BARRY EICHENGREEN, PROFESSOR OF ECONOMICS AND POLITICAL SCIENCE, UC BERKELEY: Thank you. Walter.

ISAACSON: The Senate just recently passed something called the Genius Act. It was a bipartisan bill passed overwhelmingly and it would create something called stablecoins, which are a cryptocurrency or digital currency. Could you explain first what a stablecoin really is?

EICHENGREEN: A stablecoin is a cryptocurrency, but it’s a special kind of crypto. The company that issues it – might be a bank, might be a tech company, might be a crypto exchange – promises to keep it pegged one to one to the US dollar. So it –

ISAACSON: So it doesn’t float like Bitcoin does. You don’t have to worry about it going up and down.

EICHENGREEN: Right. It’s supposed to hold its value and the issuer buys and sells it with the intention of keeping that value stable.

ISAACSON: And so companies like Walmart and others could issue stablecoins in order to have financial transactions that don’t have to go through credit cards, is that right?

EICHENGREEN: That’s right. So you could use Walmart coin at Walmart, but conceivably with other retailers. And your neighbor down the street, World Liberty Financial, the Trump Family Crypto Company has a stable coin planned, I think underway. So there could be hundreds or even thousands of these in principle.

ISAACSON: How are they different from something like Tether that already exists?

EICHENGREEN: Well, they would be exactly like Tether, except they would be regulated by our federal government, by the Fed, by the federal Deposit Insurance Corporation, by the comptroller of the currency. So they, they would be given legitimacy, if you will, by the federal government. They would need a license in order to operate.

ISAACSON: And so that would make a more regulated, make it more safe than the sort of free things we have now. Why is that not a good thing?

EICHENGREEN: Well number one, we don’t know how safe. So the the principle is that a company issuing a stablecoin would hold one dollar’s worth of reserves in liquid reliable form for every dollar stablecoin token that it issued. But we’ve –

ISAACSON: By, by that you mean like treasury bills or something?
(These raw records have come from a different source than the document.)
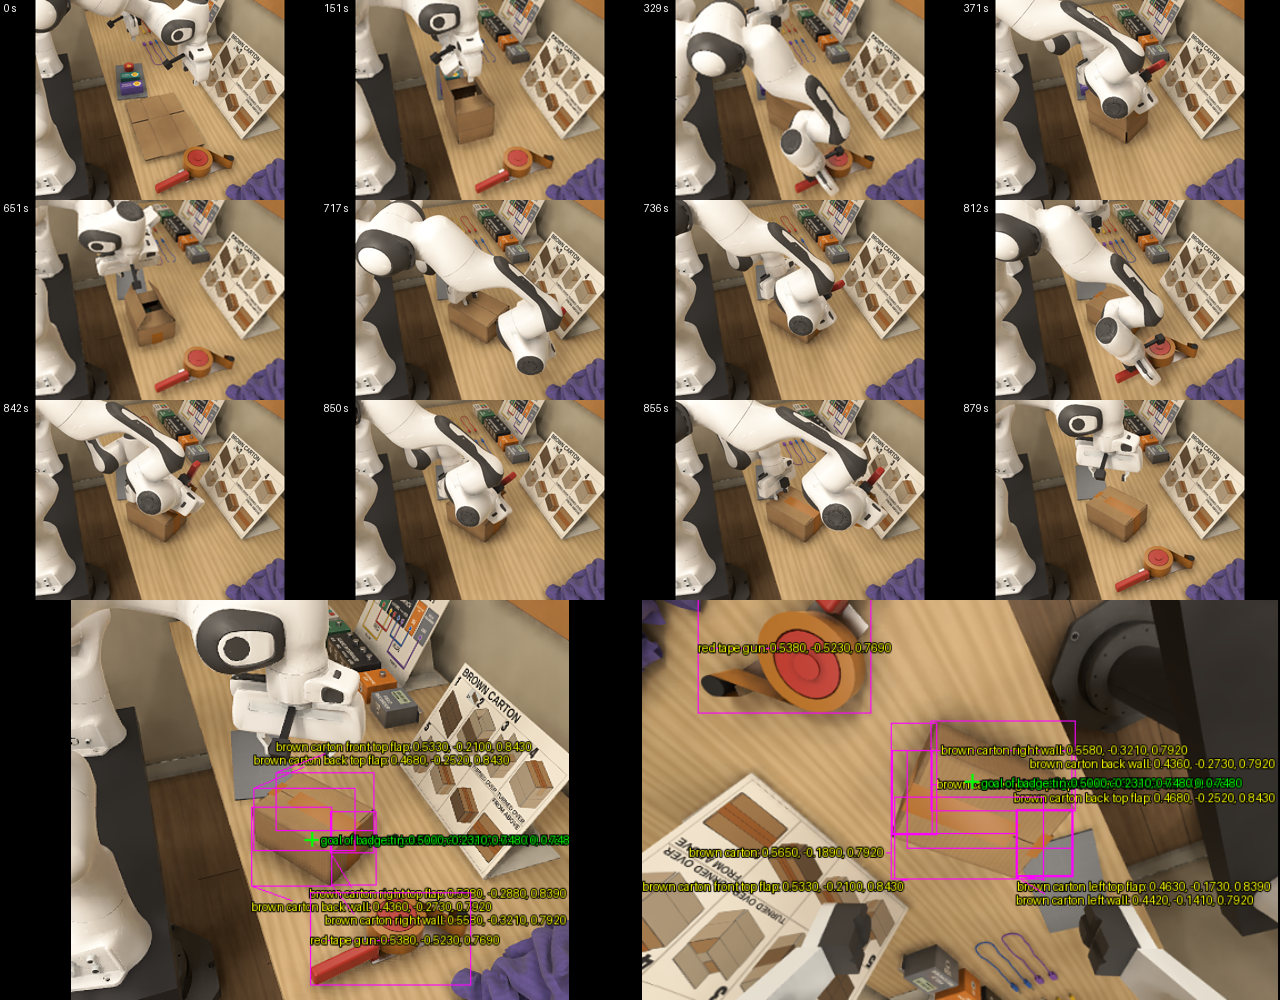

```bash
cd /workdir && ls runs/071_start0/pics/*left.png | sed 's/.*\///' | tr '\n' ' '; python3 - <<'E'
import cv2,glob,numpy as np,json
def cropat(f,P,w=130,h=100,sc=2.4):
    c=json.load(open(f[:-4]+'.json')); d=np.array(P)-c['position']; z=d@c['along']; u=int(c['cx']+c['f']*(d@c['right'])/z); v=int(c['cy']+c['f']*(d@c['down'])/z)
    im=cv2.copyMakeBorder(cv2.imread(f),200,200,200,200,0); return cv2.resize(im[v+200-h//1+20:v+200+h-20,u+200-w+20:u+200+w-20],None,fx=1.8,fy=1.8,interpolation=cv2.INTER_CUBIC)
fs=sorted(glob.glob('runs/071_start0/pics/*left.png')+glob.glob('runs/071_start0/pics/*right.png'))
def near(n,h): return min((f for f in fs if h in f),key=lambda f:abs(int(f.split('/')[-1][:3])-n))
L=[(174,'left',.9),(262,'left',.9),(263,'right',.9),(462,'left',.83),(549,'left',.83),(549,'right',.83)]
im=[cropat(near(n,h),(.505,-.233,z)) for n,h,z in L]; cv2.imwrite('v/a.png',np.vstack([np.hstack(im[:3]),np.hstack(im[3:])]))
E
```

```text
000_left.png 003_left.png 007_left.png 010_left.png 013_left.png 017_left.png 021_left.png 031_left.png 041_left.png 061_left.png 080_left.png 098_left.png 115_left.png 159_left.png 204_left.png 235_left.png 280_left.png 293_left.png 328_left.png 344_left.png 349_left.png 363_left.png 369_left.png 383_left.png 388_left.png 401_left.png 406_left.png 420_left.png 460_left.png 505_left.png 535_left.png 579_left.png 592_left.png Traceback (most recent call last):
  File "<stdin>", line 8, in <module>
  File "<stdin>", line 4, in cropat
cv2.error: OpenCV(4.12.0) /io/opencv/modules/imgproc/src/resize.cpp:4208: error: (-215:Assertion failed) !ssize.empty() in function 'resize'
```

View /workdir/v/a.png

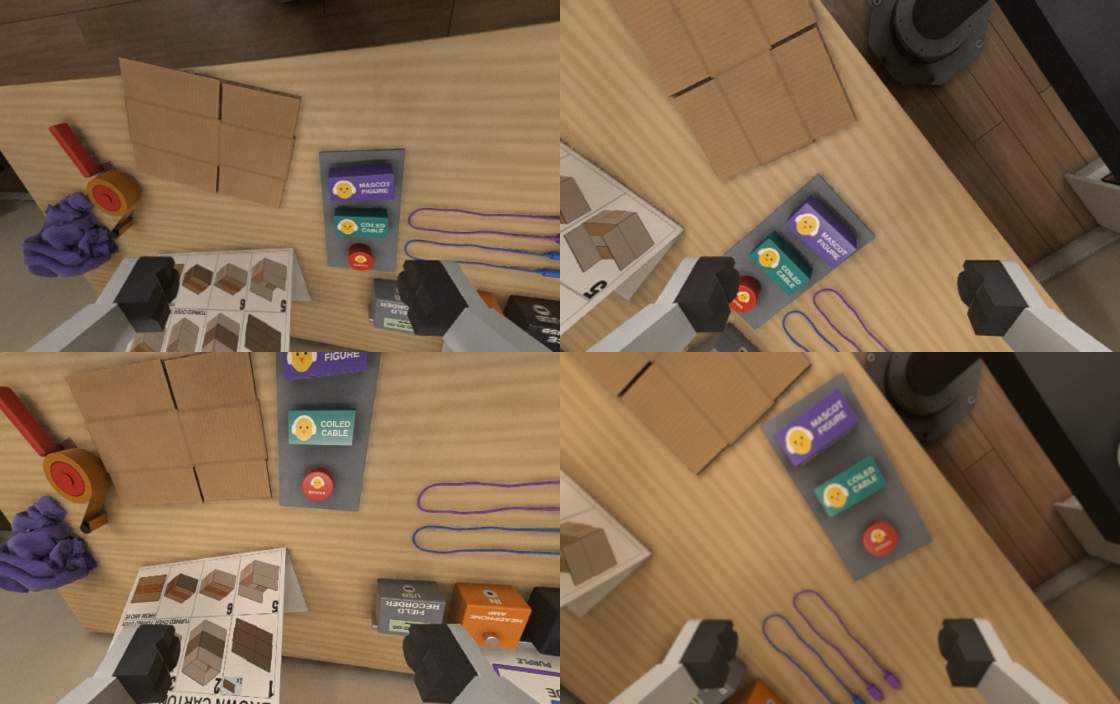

EICHENGREEN: Treasury bills or something like that. But that’s basically what money market funds do as well. And if you think back to the global financial crisis, to 2008, you’ll remember that important, an important money market fund broke the buck. Its dollar share went down to 97 cents because the bonds it held turned out to be worth less than promised. And you have to think that regulators are gonna be really smart and on the ball to believe that this can’t also happen with stablecoins.

ISAACSON: You your New York Times op ed said it would cause it could cause economic chaos. Explain why you say that, what that chaos would be.

EICHENGREEN: Well, number one, we would have different dollar coins circulating side by side, conceivably all worth different numbers of dollars, different amounts. Some coins would be worth 97 cents, others would be worth 98 cents. So every single –

ISAACSON: Wait, wait I thought they were supposed to be actually pegged to the dollar.

EICHENGREEN: They are supposed to be, but whether that will be the reality or not is a real question. Think back to that money market fund analogy that I gave you before. So Walter’s coin and Barry’s coin could circulate at different values, and you would have to pull out the equivalent of a phone book and check each and every coin, each and every issuer, the value of the backing behind each and every coin to know how much to, to value it at. Economists talk about the singleness of money. That every dollar bill is worth exactly a dollar that would be at risk under this stable coin regime. That’s –

ISAACSON: But wouldn’t it be possible to create a stable coin that actually was pegged to the dollar?

EICHENGREEN: It is possible in principle, the question is, will it be true in practice? So we have decades, centuries of experience with financial regulation. We have to believe that the regulators will be on the ball. They will ensure that every single stablecoin issuer is really holding bank deposits or treasury bills worth a dollar for every dollar stable coin they issue. This has not been true in the past. Tether’s value has fluctuated in response to events in the past. We have to believe that regulators will really know what they’re doing. They certainly haven’t prevented banks from failing in the past, even though that’s their charge.

ISAACSON: Well if they haven’t prevented banks or money market funds occasionally from failing, and we have Silicon Valley Bank, a lot of things. Why is this any different? And this is a pretty good system, but not pitch perfect.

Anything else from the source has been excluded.